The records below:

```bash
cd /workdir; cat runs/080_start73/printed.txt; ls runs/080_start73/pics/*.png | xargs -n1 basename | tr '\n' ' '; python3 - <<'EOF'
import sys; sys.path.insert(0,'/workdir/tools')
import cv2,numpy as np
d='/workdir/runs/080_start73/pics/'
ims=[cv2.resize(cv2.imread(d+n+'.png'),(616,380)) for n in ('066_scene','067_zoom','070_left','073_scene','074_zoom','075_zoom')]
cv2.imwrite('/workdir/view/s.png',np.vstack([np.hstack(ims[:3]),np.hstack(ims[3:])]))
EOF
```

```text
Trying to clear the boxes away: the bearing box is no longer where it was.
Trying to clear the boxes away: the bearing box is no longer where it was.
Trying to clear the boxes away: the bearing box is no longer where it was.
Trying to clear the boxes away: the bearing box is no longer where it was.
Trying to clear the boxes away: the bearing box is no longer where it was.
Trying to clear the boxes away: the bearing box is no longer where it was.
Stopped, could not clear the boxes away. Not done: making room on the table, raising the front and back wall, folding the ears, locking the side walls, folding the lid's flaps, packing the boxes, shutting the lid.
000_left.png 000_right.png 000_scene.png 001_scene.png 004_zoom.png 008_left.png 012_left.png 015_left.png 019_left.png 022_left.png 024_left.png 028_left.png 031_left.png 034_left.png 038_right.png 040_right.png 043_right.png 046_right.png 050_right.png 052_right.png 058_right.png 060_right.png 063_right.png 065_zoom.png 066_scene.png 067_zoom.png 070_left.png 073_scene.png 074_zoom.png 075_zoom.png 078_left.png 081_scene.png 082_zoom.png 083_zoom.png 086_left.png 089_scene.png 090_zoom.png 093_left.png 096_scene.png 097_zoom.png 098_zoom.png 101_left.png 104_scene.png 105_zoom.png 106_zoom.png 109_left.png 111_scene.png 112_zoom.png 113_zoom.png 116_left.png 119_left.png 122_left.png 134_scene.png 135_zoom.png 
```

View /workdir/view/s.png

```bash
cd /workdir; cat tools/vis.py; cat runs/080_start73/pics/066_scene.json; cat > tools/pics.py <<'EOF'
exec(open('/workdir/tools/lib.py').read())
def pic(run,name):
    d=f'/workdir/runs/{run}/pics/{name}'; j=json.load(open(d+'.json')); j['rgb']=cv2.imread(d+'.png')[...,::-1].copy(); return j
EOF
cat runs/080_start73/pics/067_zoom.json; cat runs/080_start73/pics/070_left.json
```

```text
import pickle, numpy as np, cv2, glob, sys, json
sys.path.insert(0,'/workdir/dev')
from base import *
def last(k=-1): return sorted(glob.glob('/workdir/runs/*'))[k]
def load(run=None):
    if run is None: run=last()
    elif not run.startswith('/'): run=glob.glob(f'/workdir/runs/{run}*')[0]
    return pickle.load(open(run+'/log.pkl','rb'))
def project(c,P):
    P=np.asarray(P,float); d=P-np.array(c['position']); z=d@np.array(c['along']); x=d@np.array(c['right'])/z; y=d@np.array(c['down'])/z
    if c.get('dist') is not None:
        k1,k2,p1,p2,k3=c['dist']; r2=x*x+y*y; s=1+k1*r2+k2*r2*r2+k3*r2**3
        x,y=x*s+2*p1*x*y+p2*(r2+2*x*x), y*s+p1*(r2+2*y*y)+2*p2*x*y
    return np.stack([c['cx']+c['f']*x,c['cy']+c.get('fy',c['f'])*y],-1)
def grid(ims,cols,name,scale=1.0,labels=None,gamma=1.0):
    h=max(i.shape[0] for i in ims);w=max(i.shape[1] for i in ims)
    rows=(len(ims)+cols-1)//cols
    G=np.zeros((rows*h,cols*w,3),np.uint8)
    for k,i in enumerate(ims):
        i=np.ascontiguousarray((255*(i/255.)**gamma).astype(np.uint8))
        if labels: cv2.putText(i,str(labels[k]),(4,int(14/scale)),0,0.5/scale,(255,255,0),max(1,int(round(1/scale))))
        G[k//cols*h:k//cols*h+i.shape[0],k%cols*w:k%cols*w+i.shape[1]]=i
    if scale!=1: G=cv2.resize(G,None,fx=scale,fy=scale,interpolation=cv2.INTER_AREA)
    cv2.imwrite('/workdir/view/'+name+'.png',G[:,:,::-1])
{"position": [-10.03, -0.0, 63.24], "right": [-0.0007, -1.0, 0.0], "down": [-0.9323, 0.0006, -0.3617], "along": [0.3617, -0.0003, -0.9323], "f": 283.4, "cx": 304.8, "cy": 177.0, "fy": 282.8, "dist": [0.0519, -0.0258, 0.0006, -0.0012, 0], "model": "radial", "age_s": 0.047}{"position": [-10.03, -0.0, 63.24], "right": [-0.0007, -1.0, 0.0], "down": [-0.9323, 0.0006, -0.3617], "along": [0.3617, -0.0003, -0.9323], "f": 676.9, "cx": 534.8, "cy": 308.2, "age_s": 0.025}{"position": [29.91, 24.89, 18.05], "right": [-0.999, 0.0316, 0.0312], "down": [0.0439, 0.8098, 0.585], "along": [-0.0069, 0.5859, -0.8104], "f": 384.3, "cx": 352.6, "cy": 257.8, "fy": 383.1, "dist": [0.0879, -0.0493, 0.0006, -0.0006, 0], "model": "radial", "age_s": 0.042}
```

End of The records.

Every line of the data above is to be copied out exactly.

```bash
cd /workdir; cat runs/080_start73/printed.txt; ls runs/080_start73/pics/*.png | xargs -n1 basename | tr '\n' ' '; python3 - <<'EOF'
import sys; sys.path.insert(0,'/workdir/tools')
import cv2,numpy as np
d='/workdir/runs/080_start73/pics/'
ims=[cv2.resize(cv2.imread(d+n+'.png'),(616,380)) for n in ('066_scene','067_zoom','070_left','073_scene','074_zoom','075_zoom')]
cv2.imwrite('/workdir/view/s.png',np.vstack([np.hstack(ims[:3]),np.hstack(ims[3:])]))
EOF
```

```text
Trying to clear the boxes away: the bearing box is no longer where it was.
Trying to clear the boxes away: the bearing box is no longer where it was.
Trying to clear the boxes away: the bearing box is no longer where it was.
Trying to clear the boxes away: the bearing box is no longer where it was.
Trying to clear the boxes away: the bearing box is no longer where it was.
Trying to clear the boxes away: the bearing box is no longer where it was.
Stopped, could not clear the boxes away. Not done: making room on the table, raising the front and back wall, folding the ears, locking the side walls, folding the lid's flaps, packing the boxes, shutting the lid.
000_left.png 000_right.png 000_scene.png 001_scene.png 004_zoom.png 008_left.png 012_left.png 015_left.png 019_left.png 022_left.png 024_left.png 028_left.png 031_left.png 034_left.png 038_right.png 040_right.png 043_right.png 046_right.png 050_right.png 052_right.png 058_right.png 060_right.png 063_right.png 065_zoom.png 066_scene.png 067_zoom.png 070_left.png 073_scene.png 074_zoom.png 075_zoom.png 078_left.png 081_scene.png 082_zoom.png 083_zoom.png 086_left.png 089_scene.png 090_zoom.png 093_left.png 096_scene.png 097_zoom.png 098_zoom.png 101_left.png 104_scene.png 105_zoom.png 106_zoom.png 109_left.png 111_scene.png 112_zoom.png 113_zoom.png 116_left.png 119_left.png 122_left.png 134_scene.png 135_zoom.png 
```

View /workdir/view/s.png

```bash
cd /workdir; cat tools/vis.py; cat runs/080_start73/pics/066_scene.json; cat > tools/pics.py <<'EOF'
exec(open('/workdir/tools/lib.py').read())
def pic(run,name):
    d=f'/workdir/runs/{run}/pics/{name}'; j=json.load(open(d+'.json')); j['rgb']=cv2.imread(d+'.png')[...,::-1].copy(); return j
EOF
cat runs/080_start73/pics/067_zoom.json; cat runs/080_start73/pics/070_left.json
```

```text
import pickle, numpy as np, cv2, glob, sys, json
sys.path.insert(0,'/workdir/dev')
from base import *
def last(k=-1): return sorted(glob.glob('/workdir/runs/*'))[k]
def load(run=None):
    if run is None: run=last()
    elif not run.startswith('/'): run=glob.glob(f'/workdir/runs/{run}*')[0]
    return pickle.load(open(run+'/log.pkl','rb'))
def project(c,P):
    P=np.asarray(P,float); d=P-np.array(c['position']); z=d@np.array(c['along']); x=d@np.array(c['right'])/z; y=d@np.array(c['down'])/z
    if c.get('dist') is not None:
        k1,k2,p1,p2,k3=c['dist']; r2=x*x+y*y; s=1+k1*r2+k2*r2*r2+k3*r2**3
        x,y=x*s+2*p1*x*y+p2*(r2+2*x*x), y*s+p1*(r2+2*y*y)+2*p2*x*y
    return np.stack([c['cx']+c['f']*x,c['cy']+c.get('fy',c['f'])*y],-1)
def grid(ims,cols,name,scale=1.0,labels=None,gamma=1.0):
    h=max(i.shape[0] for i in ims);w=max(i.shape[1] for i in ims)
    rows=(len(ims)+cols-1)//cols
    G=np.zeros((rows*h,cols*w,3),np.uint8)
    for k,i in enumerate(ims):
        i=np.ascontiguousarray((255*(i/255.)**gamma).astype(np.uint8))
        if labels: cv2.putText(i,str(labels[k]),(4,int(14/scale)),0,0.5/scale,(255,255,0),max(1,int(round(1/scale))))
        G[k//cols*h:k//cols*h+i.shape[0],k%cols*w:k%cols*w+i.shape[1]]=i
    if scale!=1: G=cv2.resize(G,None,fx=scale,fy=scale,interpolation=cv2.INTER_AREA)
    cv2.imwrite('/workdir/view/'+name+'.png',G[:,:,::-1])
{"position": [-10.03, -0.0, 63.24], "right": [-0.0007, -1.0, 0.0], "down": [-0.9323, 0.0006, -0.3617], "along": [0.3617, -0.0003, -0.9323], "f": 283.4, "cx": 304.8, "cy": 177.0, "fy": 282.8, "dist": [0.0519, -0.0258, 0.0006, -0.0012, 0], "model": "radial", "age_s": 0.047}{"position": [-10.03, -0.0, 63.24], "right": [-0.0007, -1.0, 0.0], "down": [-0.9323, 0.0006, -0.3617], "along": [0.3617, -0.0003, -0.9323], "f": 676.9, "cx": 534.8, "cy": 308.2, "age_s": 0.025}{"position": [29.91, 24.89, 18.05], "right": [-0.999, 0.0316, 0.0312], "down": [0.0439, 0.8098, 0.585], "along": [-0.0069, 0.5859, -0.8104], "f": 384.3, "cx": 352.6, "cy": 257.8, "fy": 383.1, "dist": [0.0879, -0.0493, 0.0006, -0.0006, 0], "model": "radial", "age_s": 0.042}
```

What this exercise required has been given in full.